Carbamoylphosphate Synthetase I Deficiency Disease (CPS1 deficiency) is a rare genetic disorder that affects the urea cycle, a process in the body that eliminates toxic ammonia. This disease is caused by mutations in the CPS1 gene, which provides instructions for producing the enzyme carbamoylphosphate synthetase I. This enzyme plays a crucial role in the urea cycle, specifically in the conversion of ammonia to urea.

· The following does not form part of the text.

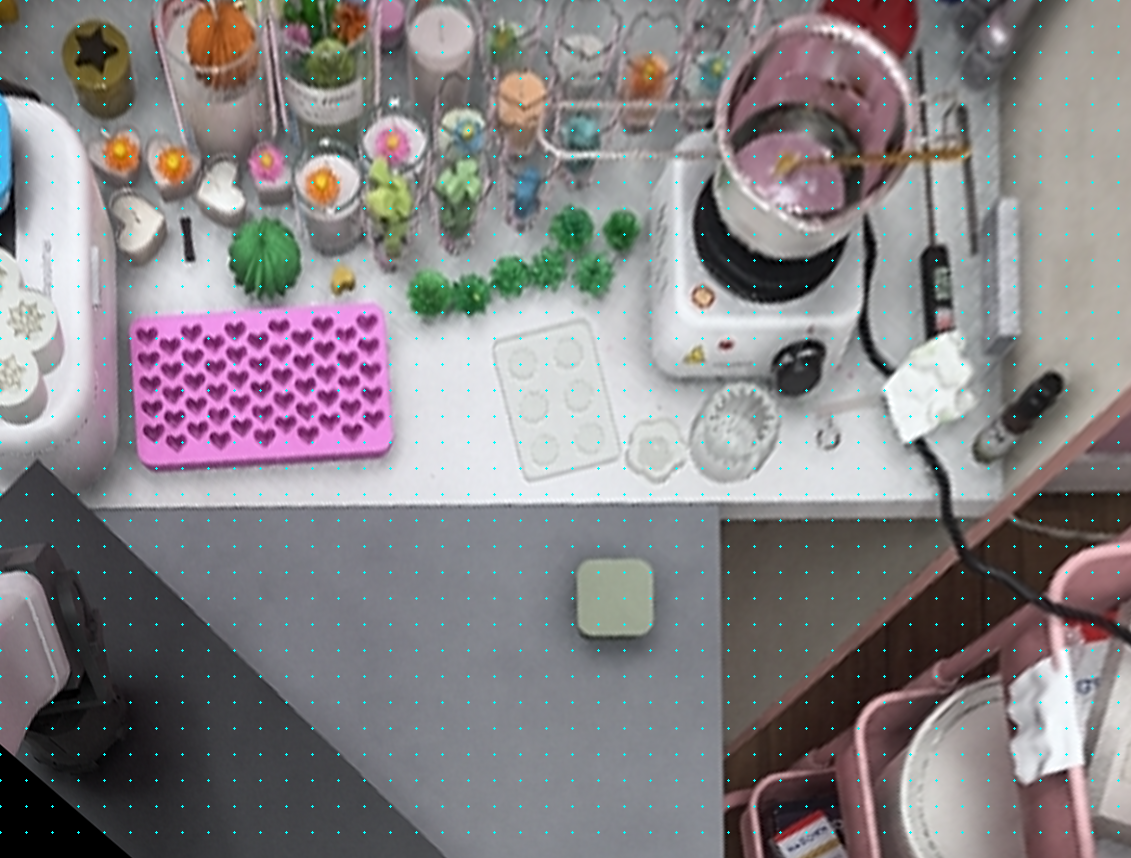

Individuals with CPS1 deficiency have impairments in the ability to produce functional carbamoylphosphate synthetase I. As a result, ammonia cannot be efficiently processed and eliminated from the body, leading to its accumulation in the bloodstream. This elevated ammonia level can lead to a variety of symptoms, including lethargy, poor feeding, vomiting, seizures, and developmental delays.
CPS1 deficiency is typically diagnosed through blood tests that measure ammonia levels. Genetic testing may also be conducted to identify the specific mutation in the CPS1 gene. Treatment for CPS1 deficiency involves a combination of dietary modifications, medications, and supplements to help manage ammonia levels and prevent complications. In severe cases, liver transplantation may be necessary.
Due to the rarity and complexity of CPS1 deficiency, a multidisciplinary team of healthcare professionals, including geneticists, gastroenterologists, and dietitians, is often involved in the diagnosis and ongoing management of the condition. Early diagnosis and prompt treatment are critical for improving outcomes and preventing potential long-term complications.